What’s worth remembering
- Outposts is AWS-managed hardware on your floor. AWS ships, installs, patches, replaces. Customer provides rack space, power, cooling, network uplink. The operational-sameness story is the product.
- Latency is the reason, not cost. Outposts is expensive. Use it when sub-10ms latency or data-locality requires on-prem compute with the cloud API model.
- LGW keeps you alive when the WAN fails. Data-plane traffic via LGW survives service-link outages. Control-plane pauses; nothing already running stops.
- Subset of AWS services. EC2, EBS, S3 (limited), RDS, ECS, EKS, ALB. No Lambda on Outposts, no DynamoDB, no most of the managed services. Design workloads around what’s available.
- Same APIs, same IaC.
aws ec2 run-instances --subnet subnet-outpost. CloudFormation understands Outposts. The deployment pipeline doesn’t fork for edge. - Single-rack = single-AZ. No multi-AZ on a single Outpost. For HA, multiple Outposts in the same site, or failover to parent-Region for degraded service.
- Three-year subscription, big fixed cost. Capex-shaped commitment. Compare against the total cost of running on-prem alternatives including staff and downtime.

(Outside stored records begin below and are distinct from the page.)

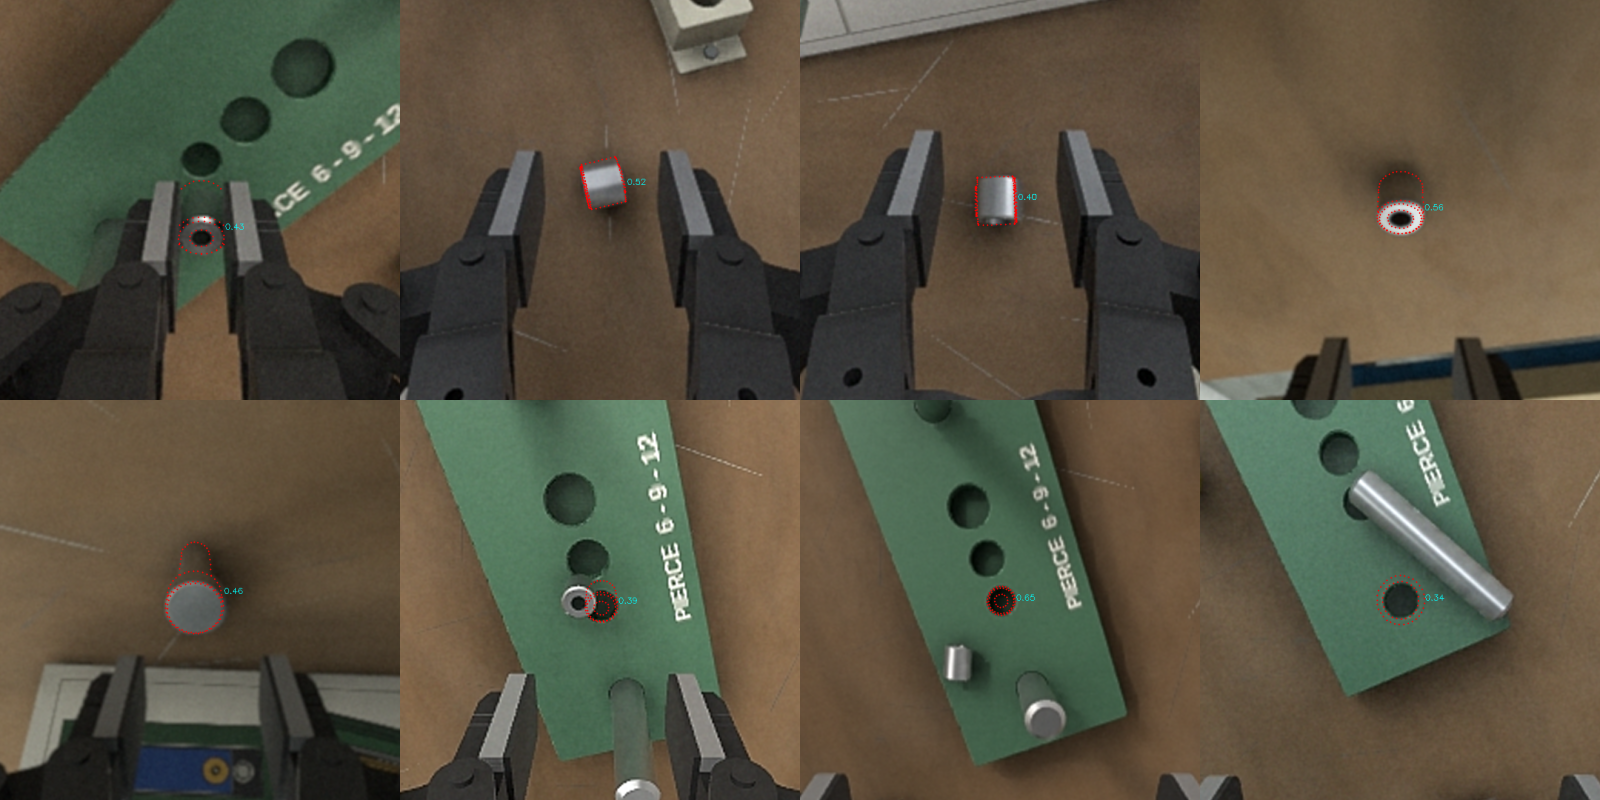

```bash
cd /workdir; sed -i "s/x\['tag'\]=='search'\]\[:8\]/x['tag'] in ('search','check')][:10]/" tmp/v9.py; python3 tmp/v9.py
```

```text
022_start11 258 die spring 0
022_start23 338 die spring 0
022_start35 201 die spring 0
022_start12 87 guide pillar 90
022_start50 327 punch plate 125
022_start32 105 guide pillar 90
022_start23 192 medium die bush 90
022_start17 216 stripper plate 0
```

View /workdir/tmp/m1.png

- Outposts Servers for smaller sites. 1U or 2U form factor for sites that don’t need a rack. Same model, smaller scale, smaller bill.
AWS on the warehouse floor, without the warehouse team becoming AWS experts. The robots keep running when the fibre drops; the WMS patches itself overnight as part of routine cloud deploys; the site team focuses on operations, not infrastructure. The million-pound rack earns its keep by doing the job the cloud can’t, being in the same building as the machines it’s controlling.